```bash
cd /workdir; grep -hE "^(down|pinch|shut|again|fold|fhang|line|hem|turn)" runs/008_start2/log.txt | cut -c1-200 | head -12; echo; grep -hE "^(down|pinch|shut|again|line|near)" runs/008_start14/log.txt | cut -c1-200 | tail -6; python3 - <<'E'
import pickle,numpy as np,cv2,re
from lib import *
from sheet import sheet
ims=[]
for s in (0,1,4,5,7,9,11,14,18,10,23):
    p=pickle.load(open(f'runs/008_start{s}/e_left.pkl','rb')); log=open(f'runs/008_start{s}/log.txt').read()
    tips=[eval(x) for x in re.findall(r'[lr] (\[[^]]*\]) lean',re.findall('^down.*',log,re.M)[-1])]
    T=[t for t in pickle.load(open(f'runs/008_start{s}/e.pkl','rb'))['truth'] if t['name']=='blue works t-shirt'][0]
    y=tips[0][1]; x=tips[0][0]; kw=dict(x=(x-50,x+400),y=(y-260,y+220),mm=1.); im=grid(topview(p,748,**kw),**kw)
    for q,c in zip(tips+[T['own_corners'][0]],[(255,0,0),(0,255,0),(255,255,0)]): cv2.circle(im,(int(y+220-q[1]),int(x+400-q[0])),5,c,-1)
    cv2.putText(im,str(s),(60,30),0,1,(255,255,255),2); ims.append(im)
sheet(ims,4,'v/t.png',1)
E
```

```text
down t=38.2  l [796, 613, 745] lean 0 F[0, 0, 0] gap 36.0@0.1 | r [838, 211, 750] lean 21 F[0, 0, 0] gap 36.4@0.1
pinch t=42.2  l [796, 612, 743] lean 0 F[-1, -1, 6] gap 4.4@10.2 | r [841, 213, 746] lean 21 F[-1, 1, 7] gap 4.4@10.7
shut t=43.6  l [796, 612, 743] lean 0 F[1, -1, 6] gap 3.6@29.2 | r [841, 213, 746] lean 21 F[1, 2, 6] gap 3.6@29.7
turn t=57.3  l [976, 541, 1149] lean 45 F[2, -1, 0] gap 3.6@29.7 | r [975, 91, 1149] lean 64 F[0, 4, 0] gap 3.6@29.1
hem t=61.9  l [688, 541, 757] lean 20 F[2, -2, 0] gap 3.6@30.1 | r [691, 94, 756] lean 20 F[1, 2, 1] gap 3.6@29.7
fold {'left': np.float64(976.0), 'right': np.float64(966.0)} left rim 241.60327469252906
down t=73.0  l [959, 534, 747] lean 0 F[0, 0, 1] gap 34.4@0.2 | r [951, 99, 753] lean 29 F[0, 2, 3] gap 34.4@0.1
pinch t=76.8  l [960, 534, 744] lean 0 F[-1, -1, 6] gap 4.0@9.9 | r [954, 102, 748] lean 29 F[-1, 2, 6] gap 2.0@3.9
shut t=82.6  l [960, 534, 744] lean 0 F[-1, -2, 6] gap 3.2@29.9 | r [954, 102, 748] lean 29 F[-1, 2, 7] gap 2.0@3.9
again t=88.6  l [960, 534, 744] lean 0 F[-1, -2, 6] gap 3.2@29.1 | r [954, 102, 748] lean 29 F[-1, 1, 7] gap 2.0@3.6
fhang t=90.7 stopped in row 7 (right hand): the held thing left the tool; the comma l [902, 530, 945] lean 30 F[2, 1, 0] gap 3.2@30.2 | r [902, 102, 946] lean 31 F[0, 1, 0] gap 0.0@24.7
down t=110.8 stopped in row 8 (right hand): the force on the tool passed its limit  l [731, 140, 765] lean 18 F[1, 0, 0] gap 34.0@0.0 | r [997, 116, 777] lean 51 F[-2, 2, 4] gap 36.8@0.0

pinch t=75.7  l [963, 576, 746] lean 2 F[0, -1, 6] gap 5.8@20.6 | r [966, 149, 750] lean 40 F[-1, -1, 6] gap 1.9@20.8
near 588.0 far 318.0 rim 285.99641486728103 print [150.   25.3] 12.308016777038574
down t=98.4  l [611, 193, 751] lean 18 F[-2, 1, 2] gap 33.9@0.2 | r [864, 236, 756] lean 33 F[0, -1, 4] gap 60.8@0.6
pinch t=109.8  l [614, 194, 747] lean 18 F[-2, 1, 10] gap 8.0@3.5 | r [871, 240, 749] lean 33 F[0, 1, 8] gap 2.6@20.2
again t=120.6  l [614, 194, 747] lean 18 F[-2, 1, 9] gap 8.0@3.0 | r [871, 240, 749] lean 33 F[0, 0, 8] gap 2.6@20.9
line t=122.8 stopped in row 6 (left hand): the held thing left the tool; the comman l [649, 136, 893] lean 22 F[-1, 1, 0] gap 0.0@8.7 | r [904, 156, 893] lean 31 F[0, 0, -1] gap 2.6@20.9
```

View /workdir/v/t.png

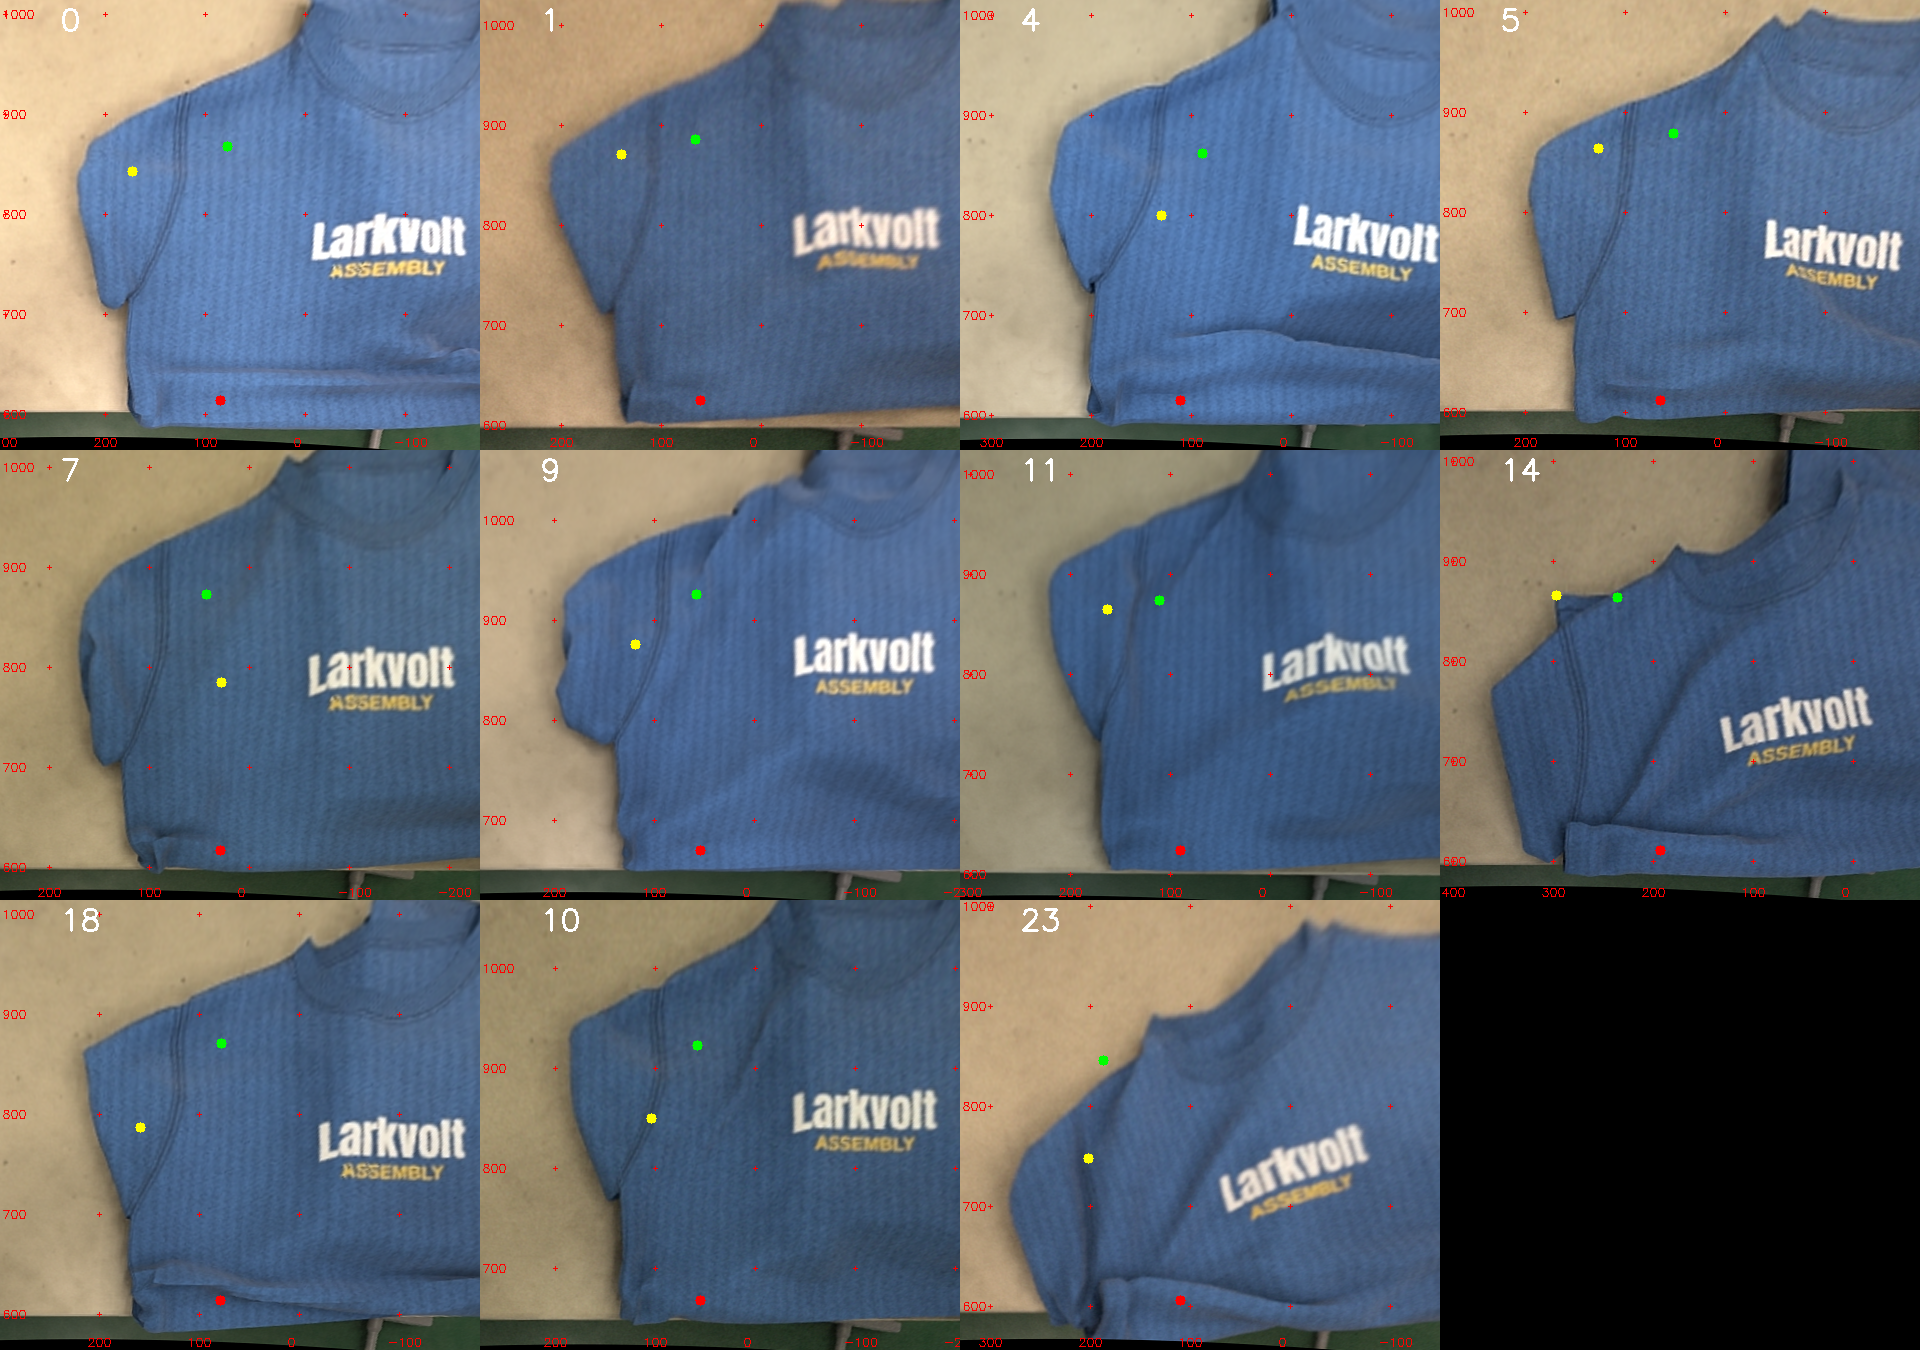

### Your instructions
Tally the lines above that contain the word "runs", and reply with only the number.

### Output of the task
3